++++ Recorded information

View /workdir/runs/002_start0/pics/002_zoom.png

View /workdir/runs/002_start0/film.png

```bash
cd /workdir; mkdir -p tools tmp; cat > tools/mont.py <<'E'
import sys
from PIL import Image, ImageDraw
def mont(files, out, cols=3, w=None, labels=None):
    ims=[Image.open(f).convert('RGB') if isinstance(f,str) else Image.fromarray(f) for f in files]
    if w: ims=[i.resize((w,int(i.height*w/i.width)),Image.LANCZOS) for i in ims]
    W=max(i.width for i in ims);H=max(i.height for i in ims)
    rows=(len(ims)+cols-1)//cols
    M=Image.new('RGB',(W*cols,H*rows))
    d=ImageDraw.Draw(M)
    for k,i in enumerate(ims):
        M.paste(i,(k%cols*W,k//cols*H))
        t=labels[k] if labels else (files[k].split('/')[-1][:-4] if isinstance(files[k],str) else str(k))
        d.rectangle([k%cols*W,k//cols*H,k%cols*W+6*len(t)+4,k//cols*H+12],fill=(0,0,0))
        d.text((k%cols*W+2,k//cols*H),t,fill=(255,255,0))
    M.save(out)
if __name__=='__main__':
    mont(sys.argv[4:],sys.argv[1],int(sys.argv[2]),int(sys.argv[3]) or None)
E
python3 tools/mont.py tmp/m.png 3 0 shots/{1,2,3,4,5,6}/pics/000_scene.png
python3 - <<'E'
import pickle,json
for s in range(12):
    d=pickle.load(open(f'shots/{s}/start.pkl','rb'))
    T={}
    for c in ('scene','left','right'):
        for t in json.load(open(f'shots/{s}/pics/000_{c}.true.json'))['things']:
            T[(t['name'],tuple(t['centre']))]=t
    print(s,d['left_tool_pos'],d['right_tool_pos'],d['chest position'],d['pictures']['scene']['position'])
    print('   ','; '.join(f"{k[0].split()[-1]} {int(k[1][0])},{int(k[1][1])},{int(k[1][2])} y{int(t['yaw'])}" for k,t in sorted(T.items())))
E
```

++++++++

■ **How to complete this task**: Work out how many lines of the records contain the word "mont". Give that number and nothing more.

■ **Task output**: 4